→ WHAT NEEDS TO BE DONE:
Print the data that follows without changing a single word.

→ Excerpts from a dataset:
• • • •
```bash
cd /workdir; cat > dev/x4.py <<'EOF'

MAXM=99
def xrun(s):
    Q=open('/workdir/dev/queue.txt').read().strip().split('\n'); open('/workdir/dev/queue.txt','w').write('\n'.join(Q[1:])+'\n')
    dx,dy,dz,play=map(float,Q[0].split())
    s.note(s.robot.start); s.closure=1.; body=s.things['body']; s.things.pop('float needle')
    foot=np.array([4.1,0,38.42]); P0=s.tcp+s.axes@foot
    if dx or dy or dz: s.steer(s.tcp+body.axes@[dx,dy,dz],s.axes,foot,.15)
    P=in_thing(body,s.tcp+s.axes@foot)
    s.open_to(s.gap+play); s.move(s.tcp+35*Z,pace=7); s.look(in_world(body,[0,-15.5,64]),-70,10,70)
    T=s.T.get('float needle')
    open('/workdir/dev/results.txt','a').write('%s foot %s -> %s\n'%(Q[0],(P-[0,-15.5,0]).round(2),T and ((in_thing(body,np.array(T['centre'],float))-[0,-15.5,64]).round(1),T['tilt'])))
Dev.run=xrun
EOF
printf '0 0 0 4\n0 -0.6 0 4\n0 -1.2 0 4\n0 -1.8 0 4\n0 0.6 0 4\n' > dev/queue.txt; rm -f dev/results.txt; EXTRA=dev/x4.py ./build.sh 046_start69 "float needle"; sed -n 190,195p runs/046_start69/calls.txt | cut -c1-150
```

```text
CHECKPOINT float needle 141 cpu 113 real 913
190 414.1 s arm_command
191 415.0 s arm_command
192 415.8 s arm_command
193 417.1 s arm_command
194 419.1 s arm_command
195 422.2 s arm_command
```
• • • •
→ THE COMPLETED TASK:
```bash
cd /workdir; cat > dev/x4.py <<'EOF'

MAXM=99
def xrun(s):
    Q=open('/workdir/dev/queue.txt').read().strip().split('\n'); open('/workdir/dev/queue.txt','w').write('\n'.join(Q[1:])+'\n')
    dx,dy,dz,play=map(float,Q[0].split())
    s.note(s.robot.start); s.closure=1.; body=s.things['body']; s.things.pop('float needle')
    foot=np.array([4.1,0,38.42]); P0=s.tcp+s.axes@foot
    if dx or dy or dz: s.steer(s.tcp+body.axes@[dx,dy,dz],s.axes,foot,.15)
    P=in_thing(body,s.tcp+s.axes@foot)
    s.open_to(s.gap+play); s.move(s.tcp+35*Z,pace=7); s.look(in_world(body,[0,-15.5,64]),-70,10,70)
    T=s.T.get('float needle')
    open('/workdir/dev/results.txt','a').write('%s foot %s -> %s\n'%(Q[0],(P-[0,-15.5,0]).round(2),T and ((in_thing(body,np.array(T['centre'],float))-[0,-15.5,64]).round(1),T['tilt'])))
Dev.run=xrun
EOF
printf '0 0 0 4\n0 -0.6 0 4\n0 -1.2 0 4\n0 -1.8 0 4\n0 0.6 0 4\n' > dev/queue.txt; rm -f dev/results.txt; EXTRA=dev/x4.py ./build.sh 046_start69 "float needle"; sed -n 190,195p runs/046_start69/calls.txt | cut -c1-150
```

```text
CHECKPOINT float needle 141 cpu 113 real 913
190 414.1 s arm_command
191 415.0 s arm_command
192 415.8 s arm_command
193 417.1 s arm_command
194 419.1 s arm_command
195 422.2 s arm_command
```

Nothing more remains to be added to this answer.